Trump está coberto de razão porque essa OTAN não passa de um braço do globalismo comunista para destruir a soberania das nações cristãs. É o mesmo coletivismo que vemos nessas ideias de transporte público, tudo esquema para controlar o cidadão de bem e tirar nossa liberdade. Só Deus para nos livrar dessa agenda diabólica que quer nos escravizar sob um governo mundial.

    Pedro Almeida

    25/04/2026

    Marcos, classificar a OTAN como comunista é um erro categorial profundo que ignora sua função histórica como braço armado da hegemonia do capital imperialista. O transporte público não é uma ferramenta de controle, mas a materialização do que Aristóteles definia como o bem comum, essencial para que a liberdade não seja apenas um privilégio de quem pode pagar.

João Carlos da Silva

25/04/2026

Essa retórica expõe as fissuras na hegemonia do Norte Global, um sintoma do que Gramsci descreveria como a crise orgânica do sistema internacional. É fundamental que a pedagogia crítica nos auxilie a compreender como esse desmonte das coalizões tradicionais impacta diretamente a estabilidade e os direitos coletivos.

Marcos Andrade Niterói

25/04/2026

Impressionante como a extrema-direita, de Trump a seus seguidores por aqui, só trabalha para desestabilizar as instituições com esse discurso vazio. Enquanto em Niterói o Rodrigo Neves mostra o que é gestão séria com entregas reais como o túnel Charitas-Cafubá, o mundo sofre com essa liderança tacanha. Precisamos de planejamento e responsabilidade, não dessa verborragia inútil que ignora a importância da cooperação e do investimento estruturado.

Cíntia Alves

25/04/2026

O Trump acordou e escolheu o caos de novo, chamando todo mundo de inútil como se ele fosse o único certo no rolê. Entre ele e a OTAN, a gente fica aqui só assistindo a essa fanfic geopolítica que nunca termina. Pura energia de tiozão querendo causar, mas no fundo a gente sabe que ninguém ali tá realmente preocupado com a paz.

Marcus Almeida

25/04/2026

Trump está certo em expor a ineficiência dessas organizações globalistas que custam caro e pouco entregam para a liberdade das nações. Como diz a Palavra em Mateus 5:37, que o nosso falar seja sim, sim e não, não, sem as mentiras dessa esquerda que tenta controlar o mundo através de burocracias inúteis. Precisamos de soberania e pragmatismo econômico para proteger nossas famílias e os valores cristãos desse sistema corrompido.

Samara Oliveira

25/04/2026

É triste ver esses líderes poderosos brigando por influência militar enquanto ignoram a paz que o Evangelho nos ensina.

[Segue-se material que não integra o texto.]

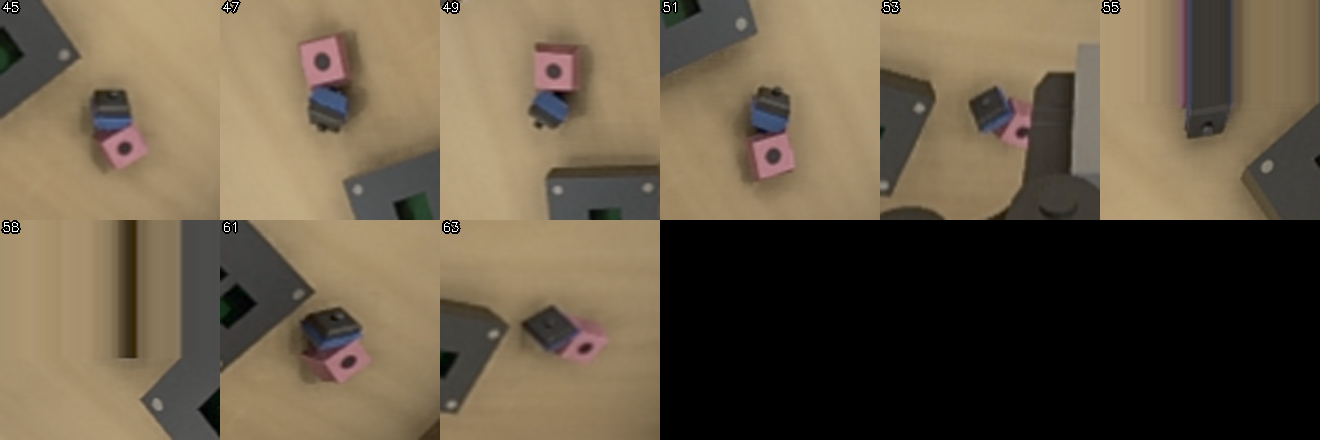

Que Deus tenha misericórdia das nações, pois essa política de hostilidade só serve ao ego e não ajuda em nada quem realmente precisa de justiça e dignidade. O mundo clama por menos armas e mais compaixão.

Marina Costa

25/04/2026

Trump está certo em denunciar essas instituições globalistas que só servem para avançar a agenda imoral da esquerda. Enquanto essa gente tenta destruir a família tradicional e os bons costumes, o presidente defende a soberania e a verdade contra alianças inúteis. Salmos 33:12 diz que feliz é a nação cujo Deus é o Senhor, e não aquela que se curva aos interesses de homens sem princípios.

Eduardo Teixeira

25/04/2026

Trump está certo em questionar a eficiência desses blocos que custam fortunas aos contribuintes e entregam pouco resultado prático. No fim das contas, é o setor produtivo que financia essa burocracia internacional pesada enquanto o mercado pede menos custo e mais liberdade. Precisamos de pragmatismo econômico, não de sustentar estruturas obsoletas com o nosso suado imposto.

Jeferson da Silva

25/04/2026

Trump e Bolsonaro são dois lados da mesma moeda podre que só serve pra ferrar com o peão enquanto eles brincam de guerra. Enquanto esses bilionários discutem se a OTAN é inútil, a gente aqui no chão de fábrica do ABC tá lutando todo dia pra não perder o pouco de direito que sobrou. É muita conversa de patrão pra pouca realidade de quem realmente carrega o mundo nas costas e sofre com a carestia toda vez que esses caras resolvem arrumar briga lá fora.

Rubens O Pescador

25/04/2026

Esse Trump vive de conversa fiada enquanto o povo aqui sofre pra encher o tanque do trator. No tempo do PT, a gente não precisava saber de OTAN nem de estreito de não sei onde, porque o foco era botar comida na mesa e garantir o churrasco do domingo. Essa direita fofoqueira adora bater palma pra gringo, mas esquece que foi o Lula quem fez o colono ter dignidade e dinheiro no bolso de verdade.

Letícia Fernandes

25/04/2026

É imperativo compreender que a suposta crítica de Donald Trump à utilidade da OTAN no Estreito de Ormuz não configura, de modo algum, um rompimento ideológico com o imperialismo, mas sim uma reconfiguração da logística de dominação da superestrutura burguesa ante a exaustão do modelo neoliberal clássico. Do ponto de vista da psicanálise marxista, o que testemunhamos é o sintoma explícito de uma angústia institucional: o capital, em sua fase de acumulação hipertrofiada e decadente, começa a devorar os próprios aparelhos ideológicos e repressivos que o sustentaram durante o século 20. Ao classificar a aliança como inútil, o líder estadunidense mergulha no fetiche da eficiência empresarial, ignorando — ou fingindo ignorar — que a função primordial da OTAN nunca foi a promoção da paz, mas a manutenção coercitiva dos fluxos de mercadoria e a contenção de quaisquer insurgências que ameacem o hegemon norte-americano nas artérias vitais do globo.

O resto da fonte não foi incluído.